Pendant la première phase de la bataille, du 9 au 12 septembre, trois divisions de l’armée de Poznan démantelèrent la 30eme division d’infanterie allemande, qui couvrait la Bzura sur un large front, et repoussèrent trois divisions de la VIIIe armée avant l’arrivée des renforts de la Xe armée.
Nulle part les Français n’étaient prêts a attaquer; le général Kutrzeba l’était. Il commandait la meilleure armée polonaise, et la plus importante numériquement, celle-là même qu’une stratégie aberrante avait déployée autour de Poznan, dans la région la plus occidentale du pays. Il avait été contraint a se replier vers l’est pour se soustraire a l’avance éclair des Allemands, qui menaçaient de le couper de Varsovie. C’est alors qu’il se rendit compte que le moment était propice pour réagir.
Le général Rundstedt, qui commandait l’aile sud des forces allemandes, avait effectué une avance si rapide qu’il manquait d’effectifs pour garder son flanc gauche. Il avait réclamé des renforts de cavalerie pour pouvoir poursuivre les Polonais dans cette région boisée, mais l’armée allemande était à court de troupes montées. Aussi le général Kutrzeba obtint-il un effet de surprise lorsque, le 10 septembre, il se rua vers le sud et franchit la Bzura, infligeant de lourdes pertes a l’unique division ennemie qui était accrochée à la rive est du fleuve. Le quartier général allemand vécut un moment de panique, et l’on peut dire que si les armées polonaises avaient été capables d’agir de concert elles auraient créé de sérieuses difficultés a l’envahisseur. Malheureusement, elles étaient isolées, sans communications entre elles, alors que les Allemands, qui avaient la maîtrise de l’air et Jouissaient d’une plus grande mobilité, pouvaient rapidement amener des renforts pour colmater les brèches ouvertes par les Polonais. En moins de deux jours l’armée Kutrzeba fut prise dans l’étau d’attaques convergentes. Une infime partie de ses effectifs réussit péniblement a gagner Varsovie, mais le reste dut capituler le 17 septembre.

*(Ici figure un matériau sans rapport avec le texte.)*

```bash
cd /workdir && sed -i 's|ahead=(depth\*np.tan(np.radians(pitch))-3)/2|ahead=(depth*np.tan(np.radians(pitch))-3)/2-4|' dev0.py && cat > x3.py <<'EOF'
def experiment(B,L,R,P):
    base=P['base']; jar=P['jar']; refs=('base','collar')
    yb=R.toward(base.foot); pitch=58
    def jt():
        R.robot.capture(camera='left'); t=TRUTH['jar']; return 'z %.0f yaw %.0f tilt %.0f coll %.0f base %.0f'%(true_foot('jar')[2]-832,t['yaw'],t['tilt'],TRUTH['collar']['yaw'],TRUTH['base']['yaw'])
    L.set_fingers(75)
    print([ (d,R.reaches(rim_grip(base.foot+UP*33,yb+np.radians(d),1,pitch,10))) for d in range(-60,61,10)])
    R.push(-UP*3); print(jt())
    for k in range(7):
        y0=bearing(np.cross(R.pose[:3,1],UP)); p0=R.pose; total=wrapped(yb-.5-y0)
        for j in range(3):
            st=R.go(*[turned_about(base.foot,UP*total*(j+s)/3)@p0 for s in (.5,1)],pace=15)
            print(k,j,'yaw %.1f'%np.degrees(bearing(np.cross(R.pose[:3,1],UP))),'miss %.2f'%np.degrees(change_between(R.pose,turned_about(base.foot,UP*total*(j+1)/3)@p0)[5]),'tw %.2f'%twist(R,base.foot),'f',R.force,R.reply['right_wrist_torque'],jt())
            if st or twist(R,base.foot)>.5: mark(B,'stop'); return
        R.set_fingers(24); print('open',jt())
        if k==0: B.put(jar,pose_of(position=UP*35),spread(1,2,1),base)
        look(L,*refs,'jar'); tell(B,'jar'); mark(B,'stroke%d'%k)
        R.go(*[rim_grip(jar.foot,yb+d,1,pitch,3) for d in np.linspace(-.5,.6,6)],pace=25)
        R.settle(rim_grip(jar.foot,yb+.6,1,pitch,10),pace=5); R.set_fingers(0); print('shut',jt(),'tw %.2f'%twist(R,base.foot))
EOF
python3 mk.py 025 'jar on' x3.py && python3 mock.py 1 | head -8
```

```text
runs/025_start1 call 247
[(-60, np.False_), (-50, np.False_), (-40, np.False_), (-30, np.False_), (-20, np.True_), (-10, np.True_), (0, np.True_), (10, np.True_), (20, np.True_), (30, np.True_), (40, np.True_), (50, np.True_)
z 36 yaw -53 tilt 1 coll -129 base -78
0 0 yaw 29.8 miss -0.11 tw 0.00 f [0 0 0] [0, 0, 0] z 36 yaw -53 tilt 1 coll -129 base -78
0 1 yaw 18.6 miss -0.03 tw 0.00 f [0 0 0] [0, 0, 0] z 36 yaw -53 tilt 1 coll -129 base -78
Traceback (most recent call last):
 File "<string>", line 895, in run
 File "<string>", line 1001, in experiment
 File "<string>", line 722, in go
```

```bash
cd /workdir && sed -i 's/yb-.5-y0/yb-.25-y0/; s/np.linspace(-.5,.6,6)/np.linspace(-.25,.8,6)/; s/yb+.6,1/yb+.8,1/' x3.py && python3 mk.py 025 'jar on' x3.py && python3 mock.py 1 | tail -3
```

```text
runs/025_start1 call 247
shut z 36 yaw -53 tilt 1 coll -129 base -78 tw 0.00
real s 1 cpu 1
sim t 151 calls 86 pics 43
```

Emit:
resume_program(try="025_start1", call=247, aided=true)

Le général Anders entra dans Varsovie le 11 septembre. Il trouva une capitale en partie détruite par les bombardements, bondée de réfugiés et à peu prés démunie de tout. La population brûlait d’ardeur patriotique. Décidée à se battre contre les Allemands jusqu’au dernier souffle, elle était malheureusement dans l’incapacité totale de s’organiser pour mener le combat. Le gouvernement avait quitté Varsovie le 4 septembre, le haut commandement en avait fait autant le 7. C’était le début d’une odyssée qui, deux semaines plus tard, allait conduire les plus hautes autorités civiles et militaires à franchir la frontière pour s’installer dans le pays voisin, la Roumanie, alors en bons termes avec la Pologne mais qui deviendrait par la suite l’alliée de l’Allemagne.
Les dirigeants étaient partis en laissant la consigne de combattre jusqu’à l’extrême limite, ce qui manifestement n’irait pas au-delà de quelques jours. Des haut-parleurs diffusaient de la musique militaire et donnaient des instructions contradictoires. Tantôt les hommes en état de porter les armes recevaient l’ordre de rester a Varsovie, tantôt tout le monde sans exception devait évacuer la ville. Tandis que les bombes et les obus allemands tombaient sur la capitale, allumant des incendies impossibles à maîtriser, il circulait de ces bruits insensés qui naissent en temps de guerre. On assurait que les Français avaient franchi en masse le Rhin et fonçaient sur Berlin et que le général Kutrzeba avait mis les Allemands en déroute à l’ouest de Varsovie.
Ses troupes encerclées ou en débandade, ses grandes villes conquises ou assiégées, ses approvisionnements à peu près épuisés, la Pologne, qui n’apercevait aucune lueur d’espoir du côté de ses alliés, se trouvait dans une situation des plus critiques. Une seule possibilité lui restait de pouvoir continuer le combat dégager le maximum possible de troupes et les concentrer dans l’angle sud-est du pays, a proximité de la frontière de Roumanie, la nation amie par laquelle elle pourrait encore communiquer avec le monde extérieur. Avec de la chance, les Polonais échapperaient ainsi a leurs poursuivants. A mesure que les unités allemandes s’approchaient des provinces sud-orientales de la Pologne, leurs lignes de ravitaillement s’allongeaient dangereusement. Les hommes du Reich avaient besoin de repos et les véhicules commentaient a se ressentir du mauvais état des routes polonaises. En outre, les pluies pouvaient survenir d’un jour a l’autre.